В эту минуту на пороге появилась Анна. Валентин сразу отметил выражение вселенской скорби на ее лице, и то, что она как-то повзрослела. Да, боль души знает свое дело.
– Привет, - улыбнулся дочери Анатолий.
– Привет.
– Она устало махнула рукой. В другой раз Воскресный был бы обеспокоен моральным состоянием Анны, и засыпал бы ее вопросами, но сегодня были вещи поважнее. На кону стояло благополучие семьи.
– А вы тут, чем занимаетесь? Обсуждаете насущные проблемы бизнеса?
– Да.
– Воскресный кивнул.
– Валентину нужно в аэропорт, но так, чтобы этого ни кто не заметил.
– Шпионские страсти?
– Анна улыбнулась.
– Ага. Типа того. Может, дашь совет дельный?
– Анатолий покосился на дочь.
– Я не могу отвезти Валентина, потому что если нас увидят вдвоем в аэропорту, это испортит все дело. Все очень серьезно.
– Дядю Валентина я могу отвезти. Только тогда, чтобы все было незаметно, ему придется разместиться в багажнике. Вы не против?

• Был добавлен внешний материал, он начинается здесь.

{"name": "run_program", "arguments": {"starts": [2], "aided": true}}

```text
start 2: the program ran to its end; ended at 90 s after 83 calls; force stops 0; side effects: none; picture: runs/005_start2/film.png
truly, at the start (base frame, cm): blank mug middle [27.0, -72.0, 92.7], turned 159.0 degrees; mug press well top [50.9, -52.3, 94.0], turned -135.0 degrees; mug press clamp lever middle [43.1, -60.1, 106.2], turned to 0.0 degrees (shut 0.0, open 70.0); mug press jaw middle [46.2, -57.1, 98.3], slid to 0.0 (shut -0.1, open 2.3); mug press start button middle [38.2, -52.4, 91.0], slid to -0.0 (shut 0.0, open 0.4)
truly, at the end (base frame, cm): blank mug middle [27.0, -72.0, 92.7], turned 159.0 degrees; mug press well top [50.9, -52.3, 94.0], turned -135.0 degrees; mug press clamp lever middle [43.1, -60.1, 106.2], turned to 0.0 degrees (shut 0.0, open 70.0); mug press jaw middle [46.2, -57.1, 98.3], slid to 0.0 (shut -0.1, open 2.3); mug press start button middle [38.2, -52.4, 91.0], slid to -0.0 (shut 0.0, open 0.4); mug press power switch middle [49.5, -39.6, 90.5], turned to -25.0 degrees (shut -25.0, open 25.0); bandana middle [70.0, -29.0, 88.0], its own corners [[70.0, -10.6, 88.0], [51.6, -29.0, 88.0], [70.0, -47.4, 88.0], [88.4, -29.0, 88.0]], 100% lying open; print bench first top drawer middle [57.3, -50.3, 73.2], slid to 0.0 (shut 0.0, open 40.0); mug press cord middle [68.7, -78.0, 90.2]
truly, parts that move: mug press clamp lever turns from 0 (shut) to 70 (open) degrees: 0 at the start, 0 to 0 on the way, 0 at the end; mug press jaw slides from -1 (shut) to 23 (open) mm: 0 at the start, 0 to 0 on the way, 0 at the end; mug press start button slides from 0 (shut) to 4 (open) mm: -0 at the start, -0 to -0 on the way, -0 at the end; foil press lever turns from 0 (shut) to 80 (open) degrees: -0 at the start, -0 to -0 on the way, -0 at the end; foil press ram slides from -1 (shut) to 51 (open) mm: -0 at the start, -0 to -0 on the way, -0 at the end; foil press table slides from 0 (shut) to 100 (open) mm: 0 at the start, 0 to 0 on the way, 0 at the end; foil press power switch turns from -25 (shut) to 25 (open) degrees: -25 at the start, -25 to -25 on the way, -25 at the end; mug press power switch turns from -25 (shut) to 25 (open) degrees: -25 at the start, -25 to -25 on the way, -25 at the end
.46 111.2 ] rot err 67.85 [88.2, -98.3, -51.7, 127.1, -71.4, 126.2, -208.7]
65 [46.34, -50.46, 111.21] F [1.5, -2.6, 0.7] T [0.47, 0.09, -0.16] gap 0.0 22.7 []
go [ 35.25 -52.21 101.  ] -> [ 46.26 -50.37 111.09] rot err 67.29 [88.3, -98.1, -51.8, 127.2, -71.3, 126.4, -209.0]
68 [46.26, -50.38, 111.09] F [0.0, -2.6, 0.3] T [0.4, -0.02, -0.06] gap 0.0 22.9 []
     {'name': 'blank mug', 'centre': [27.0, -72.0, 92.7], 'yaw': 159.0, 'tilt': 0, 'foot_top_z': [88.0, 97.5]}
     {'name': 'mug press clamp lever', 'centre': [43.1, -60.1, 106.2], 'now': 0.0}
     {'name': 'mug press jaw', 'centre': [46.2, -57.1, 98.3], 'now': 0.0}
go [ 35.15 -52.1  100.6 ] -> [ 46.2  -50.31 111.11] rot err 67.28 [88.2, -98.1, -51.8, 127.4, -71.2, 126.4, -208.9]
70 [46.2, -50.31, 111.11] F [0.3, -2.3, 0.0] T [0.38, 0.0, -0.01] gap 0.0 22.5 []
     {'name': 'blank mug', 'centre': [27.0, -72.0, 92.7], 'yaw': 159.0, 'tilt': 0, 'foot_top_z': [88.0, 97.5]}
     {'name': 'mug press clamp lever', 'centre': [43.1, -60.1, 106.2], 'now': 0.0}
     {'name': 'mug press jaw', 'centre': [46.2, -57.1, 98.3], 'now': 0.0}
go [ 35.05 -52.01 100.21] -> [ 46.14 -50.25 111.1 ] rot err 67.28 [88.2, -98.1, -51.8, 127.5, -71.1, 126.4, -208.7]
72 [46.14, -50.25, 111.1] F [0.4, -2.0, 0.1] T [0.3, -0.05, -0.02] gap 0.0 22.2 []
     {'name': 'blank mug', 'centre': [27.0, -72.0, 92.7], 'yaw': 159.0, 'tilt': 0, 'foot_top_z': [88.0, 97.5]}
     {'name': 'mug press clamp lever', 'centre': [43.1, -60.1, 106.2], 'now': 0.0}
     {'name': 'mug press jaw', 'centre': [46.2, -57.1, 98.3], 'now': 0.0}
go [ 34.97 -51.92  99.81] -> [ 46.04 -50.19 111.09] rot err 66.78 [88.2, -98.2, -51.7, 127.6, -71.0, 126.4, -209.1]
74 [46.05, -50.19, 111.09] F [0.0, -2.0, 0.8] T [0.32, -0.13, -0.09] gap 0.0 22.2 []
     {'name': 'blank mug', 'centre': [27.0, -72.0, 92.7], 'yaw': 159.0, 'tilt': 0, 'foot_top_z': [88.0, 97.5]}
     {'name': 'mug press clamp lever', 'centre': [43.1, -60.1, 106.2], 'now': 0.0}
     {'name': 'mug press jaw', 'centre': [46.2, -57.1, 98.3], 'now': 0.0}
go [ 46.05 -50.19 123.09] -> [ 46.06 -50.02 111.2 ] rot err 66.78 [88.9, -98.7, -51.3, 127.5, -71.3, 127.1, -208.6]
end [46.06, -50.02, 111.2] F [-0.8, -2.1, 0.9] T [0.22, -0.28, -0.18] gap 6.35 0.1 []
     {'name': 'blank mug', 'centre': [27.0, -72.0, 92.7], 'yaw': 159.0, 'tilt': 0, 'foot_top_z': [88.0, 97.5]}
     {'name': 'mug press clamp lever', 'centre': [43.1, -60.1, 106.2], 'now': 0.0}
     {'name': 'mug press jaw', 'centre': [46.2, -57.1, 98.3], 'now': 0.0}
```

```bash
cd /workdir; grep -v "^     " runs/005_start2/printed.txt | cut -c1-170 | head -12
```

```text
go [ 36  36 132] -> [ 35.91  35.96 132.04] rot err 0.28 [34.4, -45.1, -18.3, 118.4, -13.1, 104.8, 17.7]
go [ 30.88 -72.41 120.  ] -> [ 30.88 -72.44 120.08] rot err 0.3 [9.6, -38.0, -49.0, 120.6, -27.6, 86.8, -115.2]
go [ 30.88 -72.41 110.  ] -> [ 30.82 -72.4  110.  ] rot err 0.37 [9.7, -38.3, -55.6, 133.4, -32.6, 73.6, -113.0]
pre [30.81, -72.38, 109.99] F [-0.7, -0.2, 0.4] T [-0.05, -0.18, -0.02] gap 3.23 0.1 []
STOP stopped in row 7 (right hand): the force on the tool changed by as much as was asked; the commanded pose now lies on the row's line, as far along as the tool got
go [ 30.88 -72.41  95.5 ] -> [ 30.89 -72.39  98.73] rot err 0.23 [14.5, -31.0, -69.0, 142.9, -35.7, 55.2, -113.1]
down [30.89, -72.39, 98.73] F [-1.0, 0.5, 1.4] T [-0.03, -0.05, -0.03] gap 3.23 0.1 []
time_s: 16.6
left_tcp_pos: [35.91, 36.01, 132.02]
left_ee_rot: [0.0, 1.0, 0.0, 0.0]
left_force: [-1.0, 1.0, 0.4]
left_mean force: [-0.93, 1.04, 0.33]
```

– Она обернулась к другу отца.
Дядя Валентин был не против прокатиться и на метле, не говоря уже о просторном и респектабельном багажнике Бентли. На том и решили. Перед наружкой была разыграна маленькая сцена. Когда Анна выгнала из гаража машину, Воскресный тоже вышел за ворота дома. Он подошел к Анне, и они перекинулись парой ничего не значащих фраз. Все это делалось для того, чтобы шпионы успели разглядеть через притонированные стекла: в машине кроме Анны никого нет. Тогда, используя примитивный метод исключения, шпики пришли бы к выводу, что Саргассов находится в доме, и никуда не уехал. Валентин не зря в свое время работал с КГБ, потому что он даже просчитал посадку автомобиля, и благодарил небо за исключительные качества ходовой английской марки машин. Это происходило в половине одиннадцатого утра.
Утро для Сергея Юрьевича началось в тот момент, когда Анна отъехала от дома по пути в аэропорт. Его разбудил вошедший охранник, услужливо принесший мобильный телефон. Поначалу Белов злобно фыркнул на осмелившегося потревожить покой своего хозяина, но охранник выдал волшебные слова:
– Владислав Альбертович.
Это автоматически снимало все вопросы, злобный взгляд Белова стал смирен и кроток. Кто такой был и есть Владислав Альбертович, я пояснять не буду, это не так суть важно, главным показателем этого человека было то, что он стоял на порядок выше Белова на социальной лестнице, и имел на него огромное влияние. Белов в свою очередь, прекрасно понимая положение вещей, боялся Владислава Альбертовича как огня.